Re: [linux-audio-dev] low-latency scheduling patch for 2.4.0

Nigel Gamble (nigel@nrg.org)
Sun, 21 Jan 2001 18:21:05 -0800 (PST)


On Sun, 21 Jan 2001, Paul Barton-Davis wrote:
> >Let me just point out that Victor has his own commercial axe to grind in
> >his continual bad-mouthing of IRIX, the internals of which he knows
> >nothing about.
>
> 1) do you actually disagree with victor ?

Yes, I most emphatically do disagree with Victor! IRIX is used for
mission-critical audio applications - recording as well playback - and
other low-latency applications. The same OS scales to large numbers of
CPUs. And it has the best desktop interactive response of any OS I've
used.

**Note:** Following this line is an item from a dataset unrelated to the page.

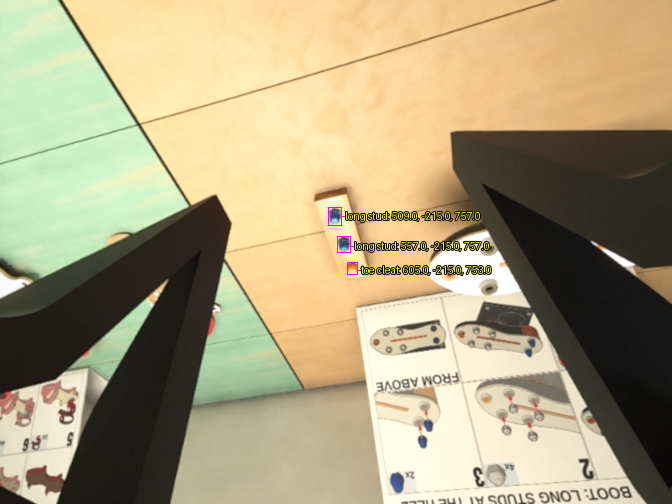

I will be very happy when Linux is as good in all these areas,
and I'm working hard to achieve this goal with negligible impact on the
current Linux "sweet-spot" applications such as web serving.

> this discussion has the hallmarks of turning into a personal
> bash-fest, which is really pointless. what is *not* pointless is a
> considered discussion about the merits of the IRIX "RT" approach over
> possible approaches that Linux might take which are dissimilar to the
> IRIX one. on the other hand, as Victor said, a large part of that
> discussion ultimately comes down to a design style rather than hard
> factual or logical reasoning.

I agree. I'm not wedded to any particular design - I just want a
low-latency Linux by whatever is the best way of achieving that.
However, I am hearing Victor say that we shouldn't try to make Linux
itself low-latency, we should just use his so-called "RTLinux" environment
for low-latency tasks. RTLinux is not Linux, it is a separate
environment with a separate, limited set of APIs. You can't run XMMS,
or any other existing Linux audio app in RTLinux. I want a low-latency
Linux, not just another RTOS living parasitically alongside Linux.